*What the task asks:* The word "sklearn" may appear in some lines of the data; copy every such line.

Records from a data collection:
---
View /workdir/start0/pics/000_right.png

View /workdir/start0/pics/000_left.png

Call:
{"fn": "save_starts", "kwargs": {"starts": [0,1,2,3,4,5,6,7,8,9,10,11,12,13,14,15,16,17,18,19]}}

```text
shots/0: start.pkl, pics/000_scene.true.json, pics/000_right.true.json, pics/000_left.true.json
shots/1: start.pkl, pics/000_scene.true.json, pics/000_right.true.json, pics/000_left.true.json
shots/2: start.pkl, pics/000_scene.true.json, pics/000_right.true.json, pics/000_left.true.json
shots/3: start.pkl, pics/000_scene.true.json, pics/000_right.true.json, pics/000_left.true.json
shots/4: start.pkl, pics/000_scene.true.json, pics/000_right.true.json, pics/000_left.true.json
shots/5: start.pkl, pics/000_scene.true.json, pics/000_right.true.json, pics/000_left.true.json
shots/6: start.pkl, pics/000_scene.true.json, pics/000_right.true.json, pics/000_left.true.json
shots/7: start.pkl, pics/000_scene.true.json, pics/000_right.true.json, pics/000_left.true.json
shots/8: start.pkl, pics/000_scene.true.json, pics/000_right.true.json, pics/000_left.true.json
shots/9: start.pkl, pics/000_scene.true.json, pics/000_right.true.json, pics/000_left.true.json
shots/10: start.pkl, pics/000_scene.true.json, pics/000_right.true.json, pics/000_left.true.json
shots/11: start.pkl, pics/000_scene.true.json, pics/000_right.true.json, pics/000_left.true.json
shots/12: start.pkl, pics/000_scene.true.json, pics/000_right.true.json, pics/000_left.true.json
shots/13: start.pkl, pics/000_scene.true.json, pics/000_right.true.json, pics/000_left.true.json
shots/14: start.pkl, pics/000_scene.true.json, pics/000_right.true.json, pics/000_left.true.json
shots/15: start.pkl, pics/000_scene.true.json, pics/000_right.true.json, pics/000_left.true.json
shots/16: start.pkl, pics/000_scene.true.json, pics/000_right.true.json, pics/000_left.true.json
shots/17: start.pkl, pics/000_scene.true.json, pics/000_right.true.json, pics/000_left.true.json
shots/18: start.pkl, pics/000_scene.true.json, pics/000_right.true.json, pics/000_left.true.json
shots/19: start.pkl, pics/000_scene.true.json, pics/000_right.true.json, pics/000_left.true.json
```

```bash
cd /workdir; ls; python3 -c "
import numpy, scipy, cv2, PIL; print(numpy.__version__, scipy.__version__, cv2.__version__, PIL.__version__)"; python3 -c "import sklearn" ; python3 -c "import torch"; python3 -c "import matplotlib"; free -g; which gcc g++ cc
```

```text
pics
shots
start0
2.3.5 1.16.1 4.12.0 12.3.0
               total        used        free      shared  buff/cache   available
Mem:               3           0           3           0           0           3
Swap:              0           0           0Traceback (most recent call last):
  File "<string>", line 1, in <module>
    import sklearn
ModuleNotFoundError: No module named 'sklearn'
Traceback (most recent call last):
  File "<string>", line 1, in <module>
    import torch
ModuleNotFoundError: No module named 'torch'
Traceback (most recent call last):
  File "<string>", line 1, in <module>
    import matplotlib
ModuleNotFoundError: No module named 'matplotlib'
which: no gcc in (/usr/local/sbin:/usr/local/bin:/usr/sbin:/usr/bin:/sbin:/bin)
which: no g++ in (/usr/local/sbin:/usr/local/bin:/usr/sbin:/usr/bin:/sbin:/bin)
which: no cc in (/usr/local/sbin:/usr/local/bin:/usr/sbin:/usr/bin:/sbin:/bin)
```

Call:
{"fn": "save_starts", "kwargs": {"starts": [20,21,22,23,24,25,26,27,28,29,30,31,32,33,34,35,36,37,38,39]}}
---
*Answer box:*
import numpy, scipy, cv2, PIL; print(numpy.__version__, scipy.__version__, cv2.__version__, PIL.__version__)"; python3 -c "import sklearn" ; python3 -c "import torch"; python3 -c "import matplotlib"; free -g; which gcc g++ cc
    import sklearn
ModuleNotFoundError: No module named 'sklearn'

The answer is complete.